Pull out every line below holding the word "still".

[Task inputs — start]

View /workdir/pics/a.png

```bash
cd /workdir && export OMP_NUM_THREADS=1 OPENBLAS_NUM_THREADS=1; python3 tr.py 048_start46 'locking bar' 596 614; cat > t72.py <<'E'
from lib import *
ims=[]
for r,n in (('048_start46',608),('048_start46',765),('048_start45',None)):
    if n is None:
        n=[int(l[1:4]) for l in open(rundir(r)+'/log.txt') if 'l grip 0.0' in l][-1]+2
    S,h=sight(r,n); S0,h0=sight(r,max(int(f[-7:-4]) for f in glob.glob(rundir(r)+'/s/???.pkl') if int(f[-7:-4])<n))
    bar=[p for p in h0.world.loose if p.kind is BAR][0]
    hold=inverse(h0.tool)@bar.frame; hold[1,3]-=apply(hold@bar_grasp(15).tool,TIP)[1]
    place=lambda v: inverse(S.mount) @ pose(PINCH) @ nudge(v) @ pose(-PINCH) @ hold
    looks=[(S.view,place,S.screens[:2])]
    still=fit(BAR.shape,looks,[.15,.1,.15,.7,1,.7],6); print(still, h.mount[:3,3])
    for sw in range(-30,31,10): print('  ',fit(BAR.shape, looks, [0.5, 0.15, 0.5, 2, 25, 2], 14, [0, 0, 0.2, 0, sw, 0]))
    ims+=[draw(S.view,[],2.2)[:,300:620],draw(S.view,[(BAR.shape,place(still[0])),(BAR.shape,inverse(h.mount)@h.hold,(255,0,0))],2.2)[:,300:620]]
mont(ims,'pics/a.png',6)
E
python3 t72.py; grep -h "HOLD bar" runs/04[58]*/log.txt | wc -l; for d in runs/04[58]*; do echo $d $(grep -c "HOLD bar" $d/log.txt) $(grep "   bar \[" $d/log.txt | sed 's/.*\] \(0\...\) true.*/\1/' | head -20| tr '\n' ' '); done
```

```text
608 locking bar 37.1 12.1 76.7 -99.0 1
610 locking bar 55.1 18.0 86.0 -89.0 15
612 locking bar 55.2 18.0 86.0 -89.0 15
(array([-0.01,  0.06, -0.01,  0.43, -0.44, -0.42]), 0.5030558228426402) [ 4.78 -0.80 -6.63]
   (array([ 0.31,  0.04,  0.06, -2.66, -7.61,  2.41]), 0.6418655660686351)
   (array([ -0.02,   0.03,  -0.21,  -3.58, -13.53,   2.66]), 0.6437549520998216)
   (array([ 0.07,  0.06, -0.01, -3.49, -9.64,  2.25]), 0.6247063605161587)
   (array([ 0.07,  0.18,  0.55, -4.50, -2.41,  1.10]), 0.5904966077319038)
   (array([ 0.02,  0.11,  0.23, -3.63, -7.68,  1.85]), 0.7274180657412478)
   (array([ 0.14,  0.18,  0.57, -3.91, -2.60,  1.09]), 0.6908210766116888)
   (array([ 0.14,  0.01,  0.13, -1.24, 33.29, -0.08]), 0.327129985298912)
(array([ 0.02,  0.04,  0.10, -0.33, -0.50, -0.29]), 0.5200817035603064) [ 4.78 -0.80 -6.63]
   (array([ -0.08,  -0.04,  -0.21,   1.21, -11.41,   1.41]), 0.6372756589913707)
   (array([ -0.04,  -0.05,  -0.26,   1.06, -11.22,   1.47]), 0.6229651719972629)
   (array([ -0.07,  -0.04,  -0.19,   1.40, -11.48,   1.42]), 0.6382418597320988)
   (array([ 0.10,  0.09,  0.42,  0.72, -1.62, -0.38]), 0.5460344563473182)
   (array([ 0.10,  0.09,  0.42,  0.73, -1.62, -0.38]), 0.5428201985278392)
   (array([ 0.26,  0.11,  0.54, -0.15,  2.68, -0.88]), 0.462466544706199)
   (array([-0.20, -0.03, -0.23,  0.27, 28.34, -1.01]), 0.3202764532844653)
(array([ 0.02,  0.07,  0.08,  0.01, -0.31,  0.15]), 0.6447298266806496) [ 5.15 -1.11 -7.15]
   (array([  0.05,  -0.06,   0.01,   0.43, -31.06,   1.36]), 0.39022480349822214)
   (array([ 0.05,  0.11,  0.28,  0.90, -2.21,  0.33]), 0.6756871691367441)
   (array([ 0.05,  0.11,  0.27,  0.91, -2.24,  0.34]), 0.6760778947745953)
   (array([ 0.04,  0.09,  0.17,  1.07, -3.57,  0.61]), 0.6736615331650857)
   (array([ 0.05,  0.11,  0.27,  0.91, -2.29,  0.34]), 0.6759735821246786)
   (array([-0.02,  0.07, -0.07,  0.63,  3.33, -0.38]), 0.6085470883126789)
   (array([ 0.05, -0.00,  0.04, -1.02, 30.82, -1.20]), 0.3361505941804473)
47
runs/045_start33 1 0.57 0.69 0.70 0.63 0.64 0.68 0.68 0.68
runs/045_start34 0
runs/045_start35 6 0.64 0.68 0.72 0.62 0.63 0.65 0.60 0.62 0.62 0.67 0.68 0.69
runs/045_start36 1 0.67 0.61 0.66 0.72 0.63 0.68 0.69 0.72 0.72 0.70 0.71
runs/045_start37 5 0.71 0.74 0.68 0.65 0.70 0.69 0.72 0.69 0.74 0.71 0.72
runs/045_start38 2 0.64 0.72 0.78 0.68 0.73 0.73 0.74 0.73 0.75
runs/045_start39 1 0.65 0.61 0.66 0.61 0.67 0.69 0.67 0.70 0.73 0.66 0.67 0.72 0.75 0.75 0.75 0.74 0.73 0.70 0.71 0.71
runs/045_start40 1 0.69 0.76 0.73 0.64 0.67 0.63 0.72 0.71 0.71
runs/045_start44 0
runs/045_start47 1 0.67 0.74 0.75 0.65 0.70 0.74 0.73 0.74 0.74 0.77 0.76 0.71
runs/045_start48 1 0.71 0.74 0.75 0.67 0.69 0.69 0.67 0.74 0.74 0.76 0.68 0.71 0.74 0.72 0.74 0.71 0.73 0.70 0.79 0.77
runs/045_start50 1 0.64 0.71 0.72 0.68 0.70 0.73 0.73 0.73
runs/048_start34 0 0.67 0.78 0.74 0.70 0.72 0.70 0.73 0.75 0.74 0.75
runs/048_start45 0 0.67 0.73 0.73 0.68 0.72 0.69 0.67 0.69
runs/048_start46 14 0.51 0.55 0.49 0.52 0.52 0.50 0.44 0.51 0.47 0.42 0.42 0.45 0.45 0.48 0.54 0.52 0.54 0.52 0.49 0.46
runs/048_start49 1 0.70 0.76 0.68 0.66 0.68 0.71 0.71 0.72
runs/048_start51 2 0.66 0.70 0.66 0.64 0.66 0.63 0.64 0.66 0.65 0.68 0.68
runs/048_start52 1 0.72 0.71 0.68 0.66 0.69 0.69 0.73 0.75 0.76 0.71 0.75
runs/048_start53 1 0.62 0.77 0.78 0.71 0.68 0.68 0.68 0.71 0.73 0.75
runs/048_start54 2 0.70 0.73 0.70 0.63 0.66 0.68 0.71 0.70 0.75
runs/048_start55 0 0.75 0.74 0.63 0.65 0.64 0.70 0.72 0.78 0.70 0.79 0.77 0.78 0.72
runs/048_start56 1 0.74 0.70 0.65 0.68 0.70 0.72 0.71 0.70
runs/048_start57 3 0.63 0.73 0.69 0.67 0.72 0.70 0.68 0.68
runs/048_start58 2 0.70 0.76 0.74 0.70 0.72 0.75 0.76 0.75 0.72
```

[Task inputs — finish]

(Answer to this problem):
    still=fit(BAR.shape,looks,[.15,.1,.15,.7,1,.7],6); print(still, h.mount[:3,3])
    ims+=[draw(S.view,[],2.2)[:,300:620],draw(S.view,[(BAR.shape,place(still[0])),(BAR.shape,inverse(h.mount)@h.hold,(255,0,0))],2.2)[:,300:620]]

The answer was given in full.